Marianne et de nombreux autres manifestants ont appelé à activer le rôle des comités des parents dans les écoles et à leur donner des prérogatives. « La loi autorise ces comités à signer le budget, explique Marianne. Mais en tant que parents, à quel point sommes-nous capables d’entrer dans les détails de ces budgets ou de faire face aux établissements privés ? Rien ni personne ne nous protège pour pouvoir le faire, alors que c’est notre droit. »


(Lire aussi : Une question de priorité, l’édito de Michel TOUMA)

Pression sur les enseignants

Les manifestants dans leur majorité critiquaient les comités des parents dans les écoles privées qui « défendent les intérêts des établissements scolaires et non ceux des parents ». Layale, volontaire au sein de l’Union de comités de parents, ne dément pas ce fait. « Le problème, c’est que de nombreux comités sont à la solde des directions des écoles privées, d’autant que celles-ci exercent une pression sur les enseignants pour qu’ils élisent ceux parmi les parents qui leur sont favorables, souligne-t-elle.
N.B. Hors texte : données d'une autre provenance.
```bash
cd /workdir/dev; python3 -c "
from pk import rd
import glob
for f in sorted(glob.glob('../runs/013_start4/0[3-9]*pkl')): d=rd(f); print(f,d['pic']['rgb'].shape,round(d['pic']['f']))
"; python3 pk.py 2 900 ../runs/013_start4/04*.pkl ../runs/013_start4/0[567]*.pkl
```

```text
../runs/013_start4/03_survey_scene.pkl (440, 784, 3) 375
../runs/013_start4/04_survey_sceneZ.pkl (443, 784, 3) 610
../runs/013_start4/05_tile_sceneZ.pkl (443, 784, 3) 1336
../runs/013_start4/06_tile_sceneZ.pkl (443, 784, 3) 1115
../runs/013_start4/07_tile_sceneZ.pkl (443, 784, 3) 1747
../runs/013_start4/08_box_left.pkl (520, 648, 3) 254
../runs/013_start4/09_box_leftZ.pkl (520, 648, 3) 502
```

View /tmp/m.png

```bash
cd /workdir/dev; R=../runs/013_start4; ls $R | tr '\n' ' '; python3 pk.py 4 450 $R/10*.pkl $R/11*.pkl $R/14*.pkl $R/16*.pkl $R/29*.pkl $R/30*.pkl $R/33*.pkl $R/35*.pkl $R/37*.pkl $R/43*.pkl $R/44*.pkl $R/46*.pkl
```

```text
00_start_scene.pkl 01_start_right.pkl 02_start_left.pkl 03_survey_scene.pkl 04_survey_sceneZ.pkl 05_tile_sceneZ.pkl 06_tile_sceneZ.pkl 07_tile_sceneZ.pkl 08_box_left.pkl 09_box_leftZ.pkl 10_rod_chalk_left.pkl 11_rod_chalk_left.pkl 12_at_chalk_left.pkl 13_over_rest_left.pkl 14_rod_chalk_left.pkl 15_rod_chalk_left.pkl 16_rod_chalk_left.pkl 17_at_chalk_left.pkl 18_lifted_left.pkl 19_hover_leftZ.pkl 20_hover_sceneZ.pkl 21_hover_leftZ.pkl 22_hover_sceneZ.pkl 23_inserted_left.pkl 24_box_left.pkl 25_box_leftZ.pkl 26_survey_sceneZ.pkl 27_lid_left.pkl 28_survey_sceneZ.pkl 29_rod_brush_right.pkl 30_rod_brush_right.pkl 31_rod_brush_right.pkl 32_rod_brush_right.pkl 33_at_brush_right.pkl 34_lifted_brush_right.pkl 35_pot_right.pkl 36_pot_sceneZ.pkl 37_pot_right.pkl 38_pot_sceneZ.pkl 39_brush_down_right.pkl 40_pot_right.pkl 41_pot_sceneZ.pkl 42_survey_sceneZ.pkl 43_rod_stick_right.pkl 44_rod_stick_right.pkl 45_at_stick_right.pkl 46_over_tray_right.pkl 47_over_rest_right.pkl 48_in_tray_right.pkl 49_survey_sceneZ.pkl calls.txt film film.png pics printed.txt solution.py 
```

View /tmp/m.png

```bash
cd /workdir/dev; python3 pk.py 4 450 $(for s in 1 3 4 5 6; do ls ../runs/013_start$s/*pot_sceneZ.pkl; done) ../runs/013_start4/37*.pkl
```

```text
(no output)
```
De leur côté, les parents ne se sentent pas concernés par les élections des comités, parce qu’ils ne connaissent pas leurs droits. »

Charbel Nahas, ancien ministre et cofondateur de Citoyens et citoyennes dans un État, ne mâche pas ses mots. Estimant que Georges Zreik est victime de « l’humiliation », il affirme que ce gouvernement « est incapable de prouver aux gens qu’il est légitime ». C’est « le gouvernement de CEDRE » et il « vient augmenter encore plus les taxes et la pauvreté », critique-t-il, notant que le peuple a trois solutions : « Émigrer, continuer de croire que ces bandes peuvent encore lui offrir quelque chose ou encore rejoindre les rangs de la société civile et œuvrer en faveur d’un État de nature civile. »

La manifestation, qui se voulait pacifique, a été marquée par une confrontation entre les forces de l’ordre déployées devant le ministère et une poignée de manifestants qui ont essayé de s’introduire par la force dans l’enceinte de l’immeuble.